Despite his own relatively short period spent on a front line squadron, Johns was able to use the anecdotes that he had heard into the foreword of some of his books.

The third Biggles book, and the second of the First World War books Biggles of the Camel Squadron (1934) contained thirteen short stories. Images courtesy of www.biggles.info

The Rescue Flight (1939) was one of only two full length Biggles books set on the western front in the Great War. Image courtesy of www.biggles.info

Biggles of 266 (1956) is almost identical in content to Biggles in France (1935). Image courtesy of Wikipedia.

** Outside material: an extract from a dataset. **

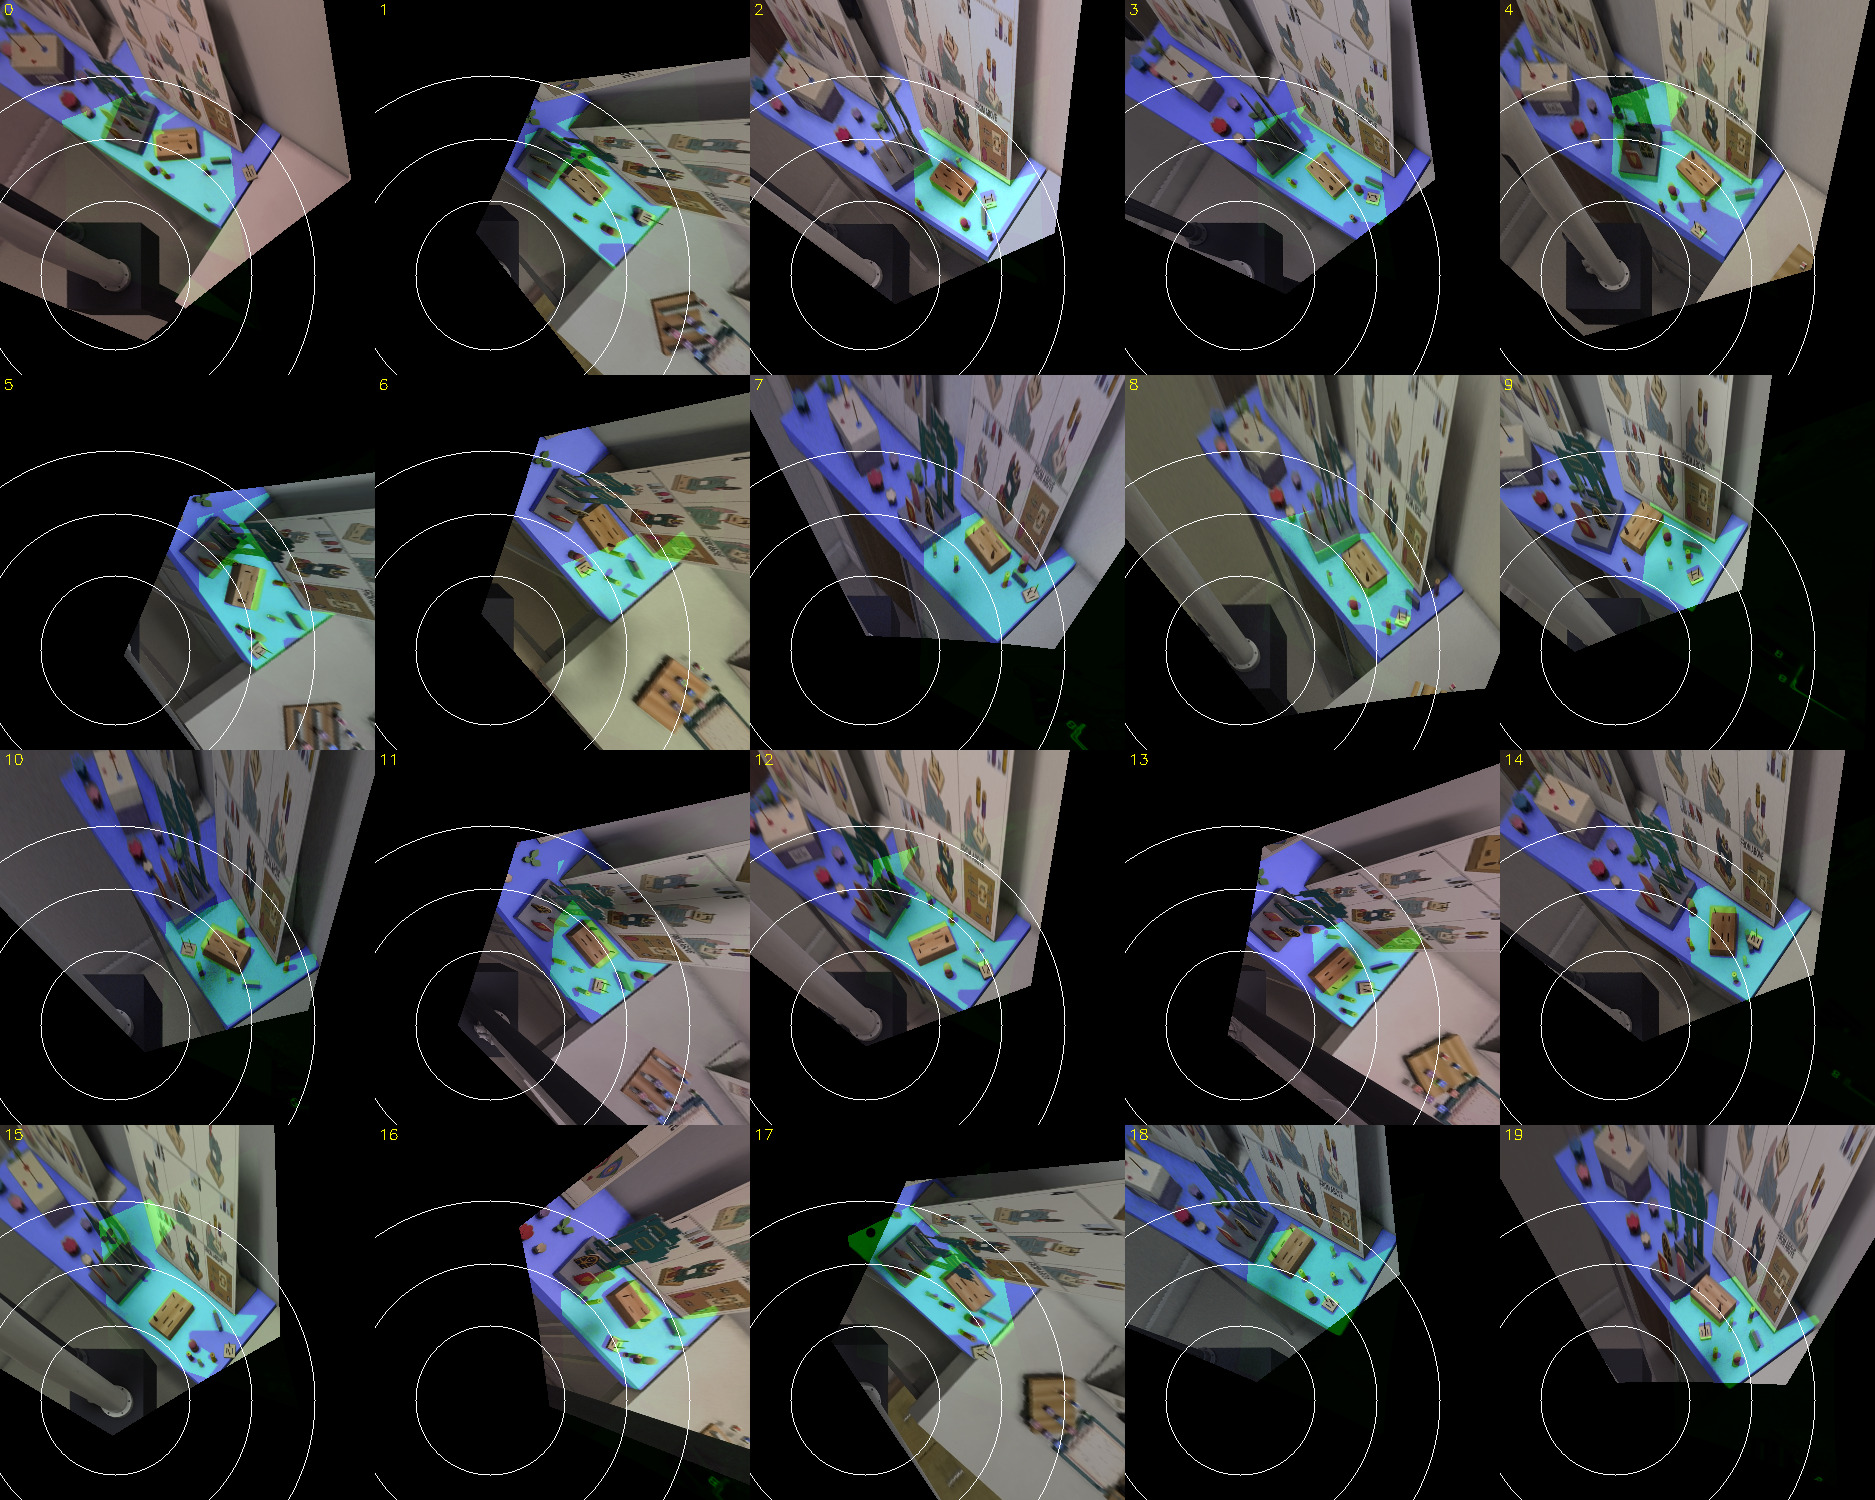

Johns’ real anecdotes in Biggles

Johns, in his foreword to The Camels are Coming sets the scene by telling some anecdotes related to the RFC and RAF. He tells, for example about Lothar von Richthofen, the brother of Manfred, the Red Baron, who “shot down over 40 British machines” but was killed “in a simple cross country flight after the war”. He also refers to “Captain ‘Jock’ McKay of my squadron [who] survived three years of air warfare, only to be killed by archie [anti aircraft fire] an hour before the Armistice was signed”. Captain Donald Mackay is the officer Johns refers to, he was injured on 10 November by anti-aircraft fire during an attack on railway sidings; his observer, 2/Lt Harry Gompertz managing to land the machine. Mackay succumbed to his wounds the following day. He is buried at, Jœuf some 40 miles north of Nancy.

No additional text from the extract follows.